An easy step to better balance

An easy way to begin improving your balance is to stand on one leg while cleaning your teeth. You can use one leg in the morning and the other leg at night, or one leg while flossing and the other one while brushing. A first, make sure you stand next to something you can hold onto, such as a basin or towel rail, in case you begin to wobble.


When that gets easy, start turning your head slowly from side to side while still standing on one leg. That challenges your vestibular system.


When you’ve mastered that, try doing it with your eyes closed. But be careful! Without the significant input from your vision, your brain has to work very hard to use only your vestibular system and proprioception to keep you balanced. It makes a great workout for your brain.

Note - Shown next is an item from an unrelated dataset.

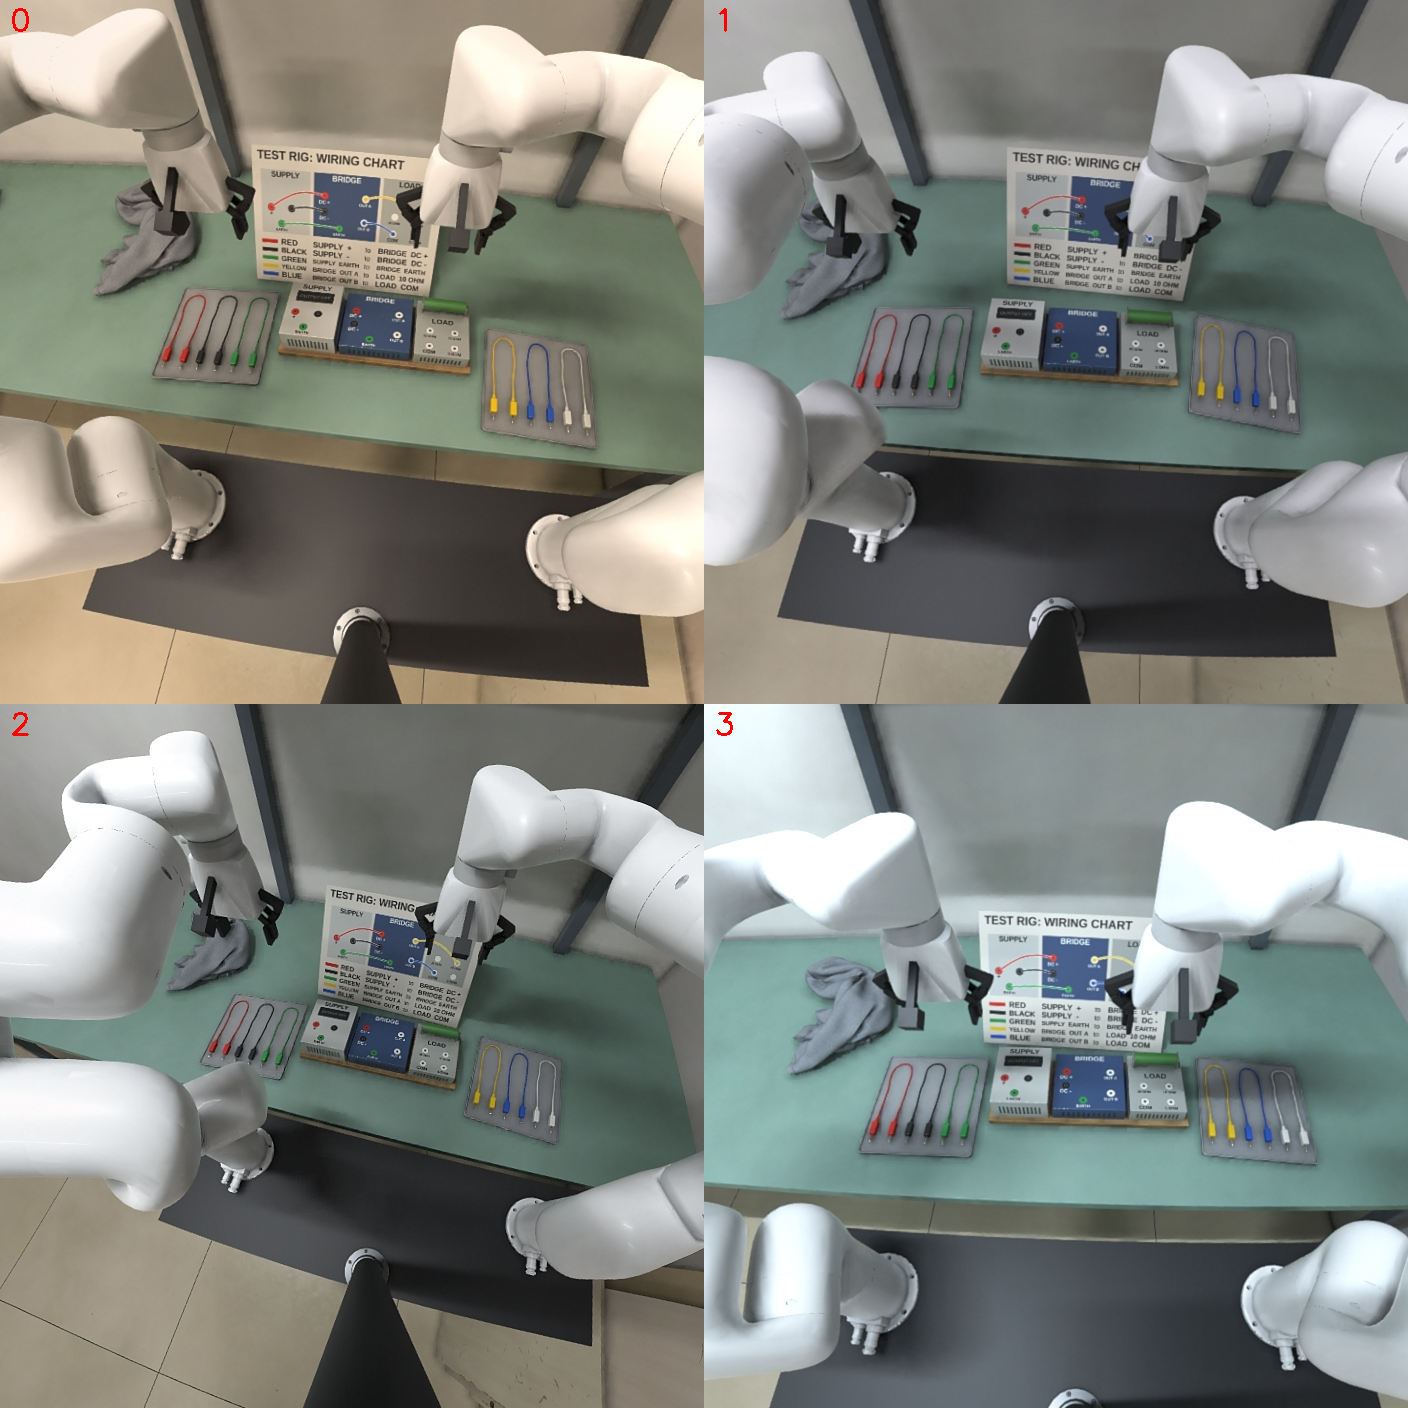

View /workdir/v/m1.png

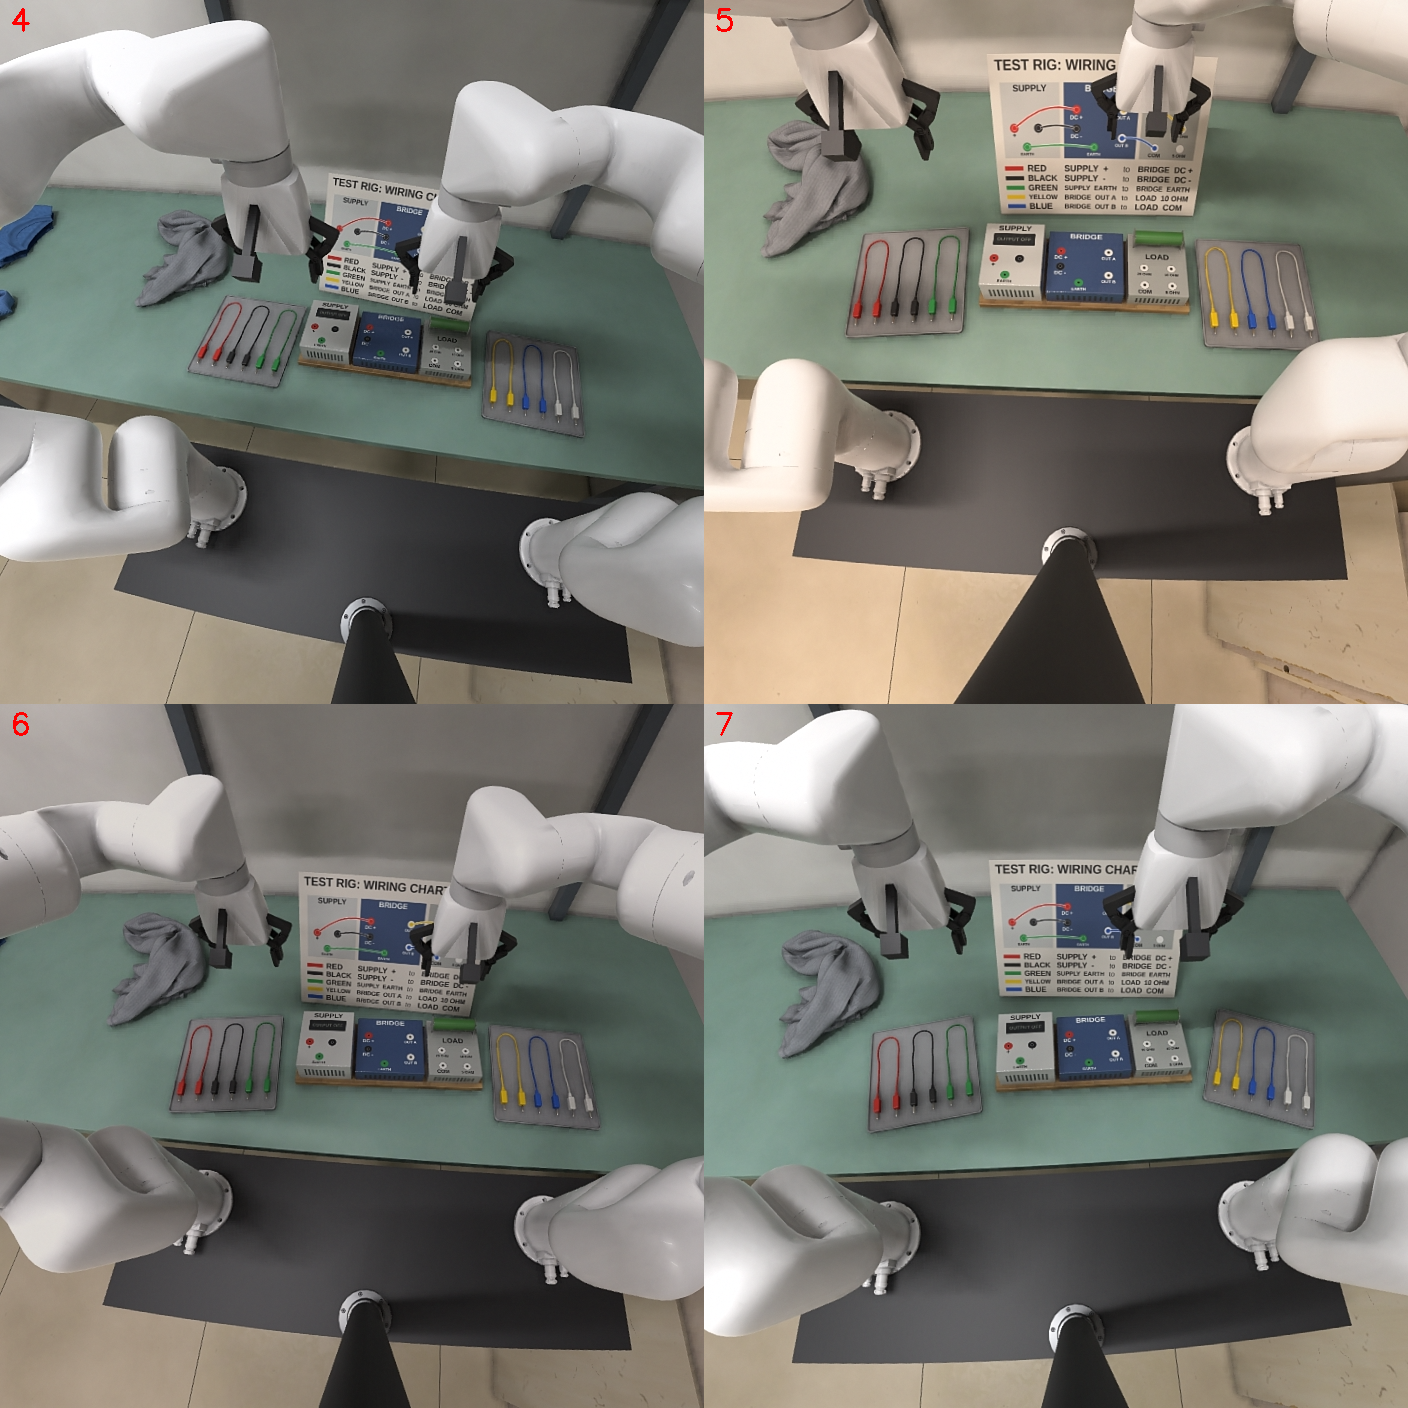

Remember to keep making it a bit harder as you master each step, so that you continue to challenge your body and improve.


Want more?

Another great version involves balancing on the ball of your foot, demonstrated here by Dr Peter Attia, a specialist in longevity medicine. Try it while waiting for the kettle to boil or the bus to arrive. (Video 2:45 mins)

Want less?

If you need to start with something gentler, the following video from the Royal Osteoporosis Society will be perfect for you. It guides you through a series of easy balance exercises that you can even begin while sitting down. (Video 17:15 mins)

Ongoing benefits

As long as you work some balance exercises into your everyday activities you will reap the many rewards:

  • Reduced risk of falls

  • Stronger muscles

  • Improved coordination

  • Better posture

  • Reduced stress levels

  • Protected joints

And you can move through your world with better strength and confidence.

Strike the right balance in your life!